Now 81 herself, Porter has hired an agent and is seeking traditional publishing for manuscript “Out from under the Bedpan and into Cyberspace Nursing” — a recounting of her 60-year nursing career that took her from conventional nursing in the Jackson area to becoming a licensed feel and touch practitioner in 2000.
“A lot of it talks about how the use of technology changed over time,” she said. “That’s (the introduction of) computers, of course, but also the use of plastic. We used to have glass thermometers and we would (heat) needles and use them over again. I remember cold stainless steel bedpans that were difficult to slide under heavy people, especially. The plastic ones are so easy.”
Porter came to Columbus in 2008 and ran a touch therapy clinic for a few years before changing her license status to inactive. She joined the writers’ group two years ago after meeting Angie Basson and Donaghe.

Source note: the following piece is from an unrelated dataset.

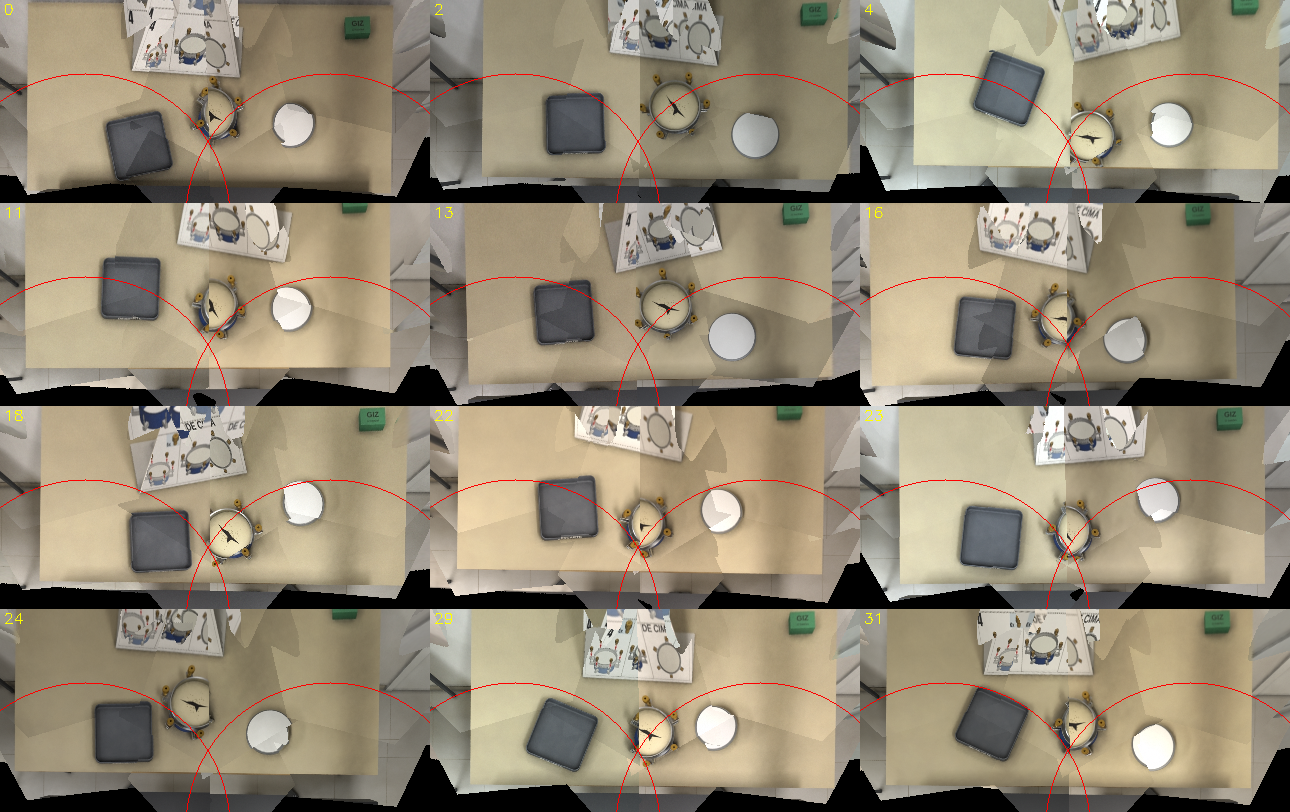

Active in a ministry that visits Lowndes County Adult Detention Center’s female inmates, Porter already is working on two faith-based books, “Meditations and Prayers from Psalms 23” and “Get Out of Jail Free,” the latter of which will focus on forgiveness and spiritual freedom.
Some of the inmates are even getting involved with the project.
“For the (Psalms 23) book, I have artists in my family who are drawing pictures to go with each verse,” she said. “But four of the girls at the jail have given me things, too, and they are some of the most beautiful pictures you’ll ever see.”
The creative process
In college, which she jokingly noted was “about a thousand years ago,” Brown was tasked with looking out a classroom window and writing what she saw. After she turned in the assignment, the dean called her to his office.
Her work, especially the detail, earned the dean’s attention, she learned. So far, it’s the only time she’s been published.
Through the writers’ group, she said she wouldn’t mind one day seeing her work broadly shared. But that’s not the reason she joined.
“The creative process, the journey, means more to me,” Brown said. “It’s about drawing the reader into a story to be right where the characters are.
“I also want to help young writers, at whatever level they are, and just encourage them to write,” she added.
Brown’s two elementary-aged granddaughters in San Francisco are only privy to her most important work.
“I send poems and stories to them all the time,” she said. “For (one granddaughter’s) birthday, I sent her a story about her going to Mars and having a birthday party there.”
Zack Plair is the managing editor for The Dispatch.